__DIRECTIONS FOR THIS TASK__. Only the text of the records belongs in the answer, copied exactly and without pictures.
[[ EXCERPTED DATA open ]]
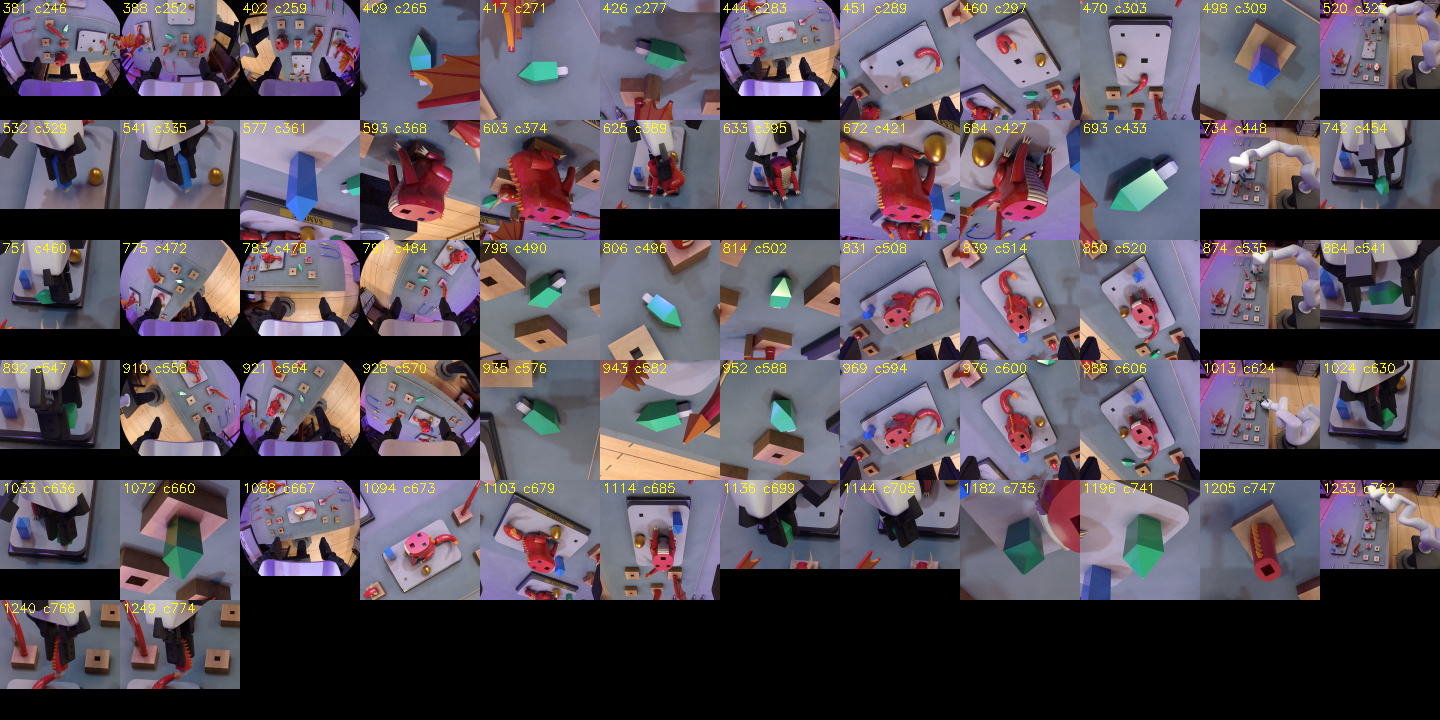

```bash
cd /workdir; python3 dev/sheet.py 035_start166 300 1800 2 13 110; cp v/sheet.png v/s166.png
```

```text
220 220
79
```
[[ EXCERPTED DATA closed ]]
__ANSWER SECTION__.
```bash
cd /workdir; python3 dev/sheet.py 035_start166 300 1800 2 13 110; cp v/sheet.png v/s166.png
```

```text
220 220
79
```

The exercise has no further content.